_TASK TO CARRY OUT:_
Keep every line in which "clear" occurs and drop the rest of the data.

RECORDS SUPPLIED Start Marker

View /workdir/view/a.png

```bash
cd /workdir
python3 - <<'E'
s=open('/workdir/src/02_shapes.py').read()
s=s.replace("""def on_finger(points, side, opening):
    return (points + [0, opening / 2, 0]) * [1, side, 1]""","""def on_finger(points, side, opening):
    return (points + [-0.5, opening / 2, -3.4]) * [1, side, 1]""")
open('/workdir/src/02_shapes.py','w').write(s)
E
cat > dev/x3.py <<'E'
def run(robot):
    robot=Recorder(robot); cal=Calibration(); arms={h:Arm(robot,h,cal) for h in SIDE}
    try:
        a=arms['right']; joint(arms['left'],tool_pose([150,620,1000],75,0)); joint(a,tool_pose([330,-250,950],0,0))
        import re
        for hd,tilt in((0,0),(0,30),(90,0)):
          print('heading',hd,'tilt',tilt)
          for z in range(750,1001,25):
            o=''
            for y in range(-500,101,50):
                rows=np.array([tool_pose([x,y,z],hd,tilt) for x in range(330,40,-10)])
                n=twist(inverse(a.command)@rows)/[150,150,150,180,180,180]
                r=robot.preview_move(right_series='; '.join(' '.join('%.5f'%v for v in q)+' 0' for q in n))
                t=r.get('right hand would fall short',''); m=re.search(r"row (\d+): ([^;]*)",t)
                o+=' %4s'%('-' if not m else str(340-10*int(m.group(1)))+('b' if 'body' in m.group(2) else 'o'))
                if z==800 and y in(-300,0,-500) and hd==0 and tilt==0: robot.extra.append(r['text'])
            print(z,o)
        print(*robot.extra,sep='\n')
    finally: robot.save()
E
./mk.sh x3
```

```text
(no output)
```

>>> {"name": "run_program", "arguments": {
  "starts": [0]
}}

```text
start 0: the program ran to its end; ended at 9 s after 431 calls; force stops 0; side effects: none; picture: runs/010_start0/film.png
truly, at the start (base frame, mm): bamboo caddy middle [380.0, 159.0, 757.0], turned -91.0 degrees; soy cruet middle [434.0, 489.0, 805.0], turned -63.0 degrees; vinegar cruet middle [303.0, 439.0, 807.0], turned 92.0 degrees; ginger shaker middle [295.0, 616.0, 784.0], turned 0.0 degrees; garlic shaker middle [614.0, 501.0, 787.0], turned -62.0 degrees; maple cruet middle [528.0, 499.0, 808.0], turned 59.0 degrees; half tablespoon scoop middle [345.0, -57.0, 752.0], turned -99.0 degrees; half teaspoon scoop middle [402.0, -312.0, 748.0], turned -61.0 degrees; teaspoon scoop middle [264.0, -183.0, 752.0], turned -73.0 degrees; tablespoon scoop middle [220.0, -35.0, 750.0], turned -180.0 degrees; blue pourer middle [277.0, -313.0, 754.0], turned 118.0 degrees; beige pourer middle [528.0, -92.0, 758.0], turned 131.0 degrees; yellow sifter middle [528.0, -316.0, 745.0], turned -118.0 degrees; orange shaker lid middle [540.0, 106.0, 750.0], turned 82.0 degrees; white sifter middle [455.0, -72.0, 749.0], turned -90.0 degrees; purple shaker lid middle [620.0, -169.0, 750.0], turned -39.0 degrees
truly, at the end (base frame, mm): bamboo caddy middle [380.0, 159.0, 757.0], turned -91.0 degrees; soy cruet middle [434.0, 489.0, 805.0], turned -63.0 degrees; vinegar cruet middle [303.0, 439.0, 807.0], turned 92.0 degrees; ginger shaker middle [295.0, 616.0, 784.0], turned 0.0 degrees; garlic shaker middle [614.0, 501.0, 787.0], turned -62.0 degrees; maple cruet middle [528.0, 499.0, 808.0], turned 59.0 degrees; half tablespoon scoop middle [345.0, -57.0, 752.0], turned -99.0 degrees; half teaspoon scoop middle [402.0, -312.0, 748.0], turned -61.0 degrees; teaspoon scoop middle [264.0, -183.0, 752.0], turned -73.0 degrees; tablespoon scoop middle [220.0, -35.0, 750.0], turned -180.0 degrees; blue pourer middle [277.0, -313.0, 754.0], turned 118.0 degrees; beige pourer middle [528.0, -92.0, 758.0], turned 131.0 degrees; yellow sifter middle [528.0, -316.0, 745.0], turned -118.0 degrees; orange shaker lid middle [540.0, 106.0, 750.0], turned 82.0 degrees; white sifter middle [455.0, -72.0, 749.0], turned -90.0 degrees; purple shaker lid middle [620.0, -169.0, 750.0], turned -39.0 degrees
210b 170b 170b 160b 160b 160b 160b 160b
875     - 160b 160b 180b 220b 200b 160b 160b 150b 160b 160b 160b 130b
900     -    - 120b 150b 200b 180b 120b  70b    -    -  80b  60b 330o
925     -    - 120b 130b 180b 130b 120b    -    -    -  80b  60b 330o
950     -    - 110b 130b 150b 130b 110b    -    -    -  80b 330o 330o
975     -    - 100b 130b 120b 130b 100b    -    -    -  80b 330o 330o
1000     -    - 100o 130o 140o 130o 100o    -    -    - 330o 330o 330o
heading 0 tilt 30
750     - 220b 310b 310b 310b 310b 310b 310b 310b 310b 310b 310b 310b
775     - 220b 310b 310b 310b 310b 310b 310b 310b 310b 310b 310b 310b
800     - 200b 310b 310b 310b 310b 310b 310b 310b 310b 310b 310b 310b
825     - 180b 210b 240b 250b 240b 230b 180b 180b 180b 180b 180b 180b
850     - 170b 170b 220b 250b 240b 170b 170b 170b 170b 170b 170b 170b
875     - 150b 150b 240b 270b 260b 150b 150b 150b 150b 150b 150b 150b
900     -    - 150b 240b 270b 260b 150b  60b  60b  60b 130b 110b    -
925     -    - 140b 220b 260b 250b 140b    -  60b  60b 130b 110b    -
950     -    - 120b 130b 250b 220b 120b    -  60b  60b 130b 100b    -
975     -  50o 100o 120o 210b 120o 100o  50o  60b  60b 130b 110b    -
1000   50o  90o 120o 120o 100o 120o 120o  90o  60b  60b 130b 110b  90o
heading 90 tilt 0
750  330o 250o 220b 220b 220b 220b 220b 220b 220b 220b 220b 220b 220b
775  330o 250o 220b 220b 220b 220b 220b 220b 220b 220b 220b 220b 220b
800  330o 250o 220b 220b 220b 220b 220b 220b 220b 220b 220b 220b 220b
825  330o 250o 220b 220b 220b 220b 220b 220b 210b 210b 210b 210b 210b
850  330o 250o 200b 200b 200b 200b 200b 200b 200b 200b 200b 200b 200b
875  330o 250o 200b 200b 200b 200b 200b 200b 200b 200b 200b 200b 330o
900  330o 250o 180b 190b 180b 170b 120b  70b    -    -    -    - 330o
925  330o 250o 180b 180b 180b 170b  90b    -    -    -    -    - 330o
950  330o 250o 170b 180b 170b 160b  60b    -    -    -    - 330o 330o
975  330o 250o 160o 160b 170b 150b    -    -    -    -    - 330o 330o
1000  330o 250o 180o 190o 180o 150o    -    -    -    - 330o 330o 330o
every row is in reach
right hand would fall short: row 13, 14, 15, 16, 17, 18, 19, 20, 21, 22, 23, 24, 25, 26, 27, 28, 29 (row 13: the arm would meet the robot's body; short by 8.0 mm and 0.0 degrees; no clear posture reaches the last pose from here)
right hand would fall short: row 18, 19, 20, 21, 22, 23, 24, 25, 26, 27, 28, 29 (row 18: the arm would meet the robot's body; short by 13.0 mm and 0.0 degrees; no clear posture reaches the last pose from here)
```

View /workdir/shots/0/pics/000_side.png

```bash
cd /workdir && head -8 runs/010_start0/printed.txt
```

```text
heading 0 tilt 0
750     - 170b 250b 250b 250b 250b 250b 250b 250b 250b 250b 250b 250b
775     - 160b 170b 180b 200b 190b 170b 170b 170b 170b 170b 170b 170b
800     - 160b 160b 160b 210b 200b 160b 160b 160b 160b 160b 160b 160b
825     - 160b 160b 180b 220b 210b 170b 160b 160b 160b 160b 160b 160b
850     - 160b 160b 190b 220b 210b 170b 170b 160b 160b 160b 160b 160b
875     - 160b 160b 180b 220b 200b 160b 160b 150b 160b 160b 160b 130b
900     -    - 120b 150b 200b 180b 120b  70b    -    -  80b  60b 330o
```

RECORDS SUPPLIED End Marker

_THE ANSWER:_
right hand would fall short: row 13, 14, 15, 16, 17, 18, 19, 20, 21, 22, 23, 24, 25, 26, 27, 28, 29 (row 13: the arm would meet the robot's body; short by 8.0 mm and 0.0 degrees; no clear posture reaches the last pose from here)
right hand would fall short: row 18, 19, 20, 21, 22, 23, 24, 25, 26, 27, 28, 29 (row 18: the arm would meet the robot's body; short by 13.0 mm and 0.0 degrees; no clear posture reaches the last pose from here)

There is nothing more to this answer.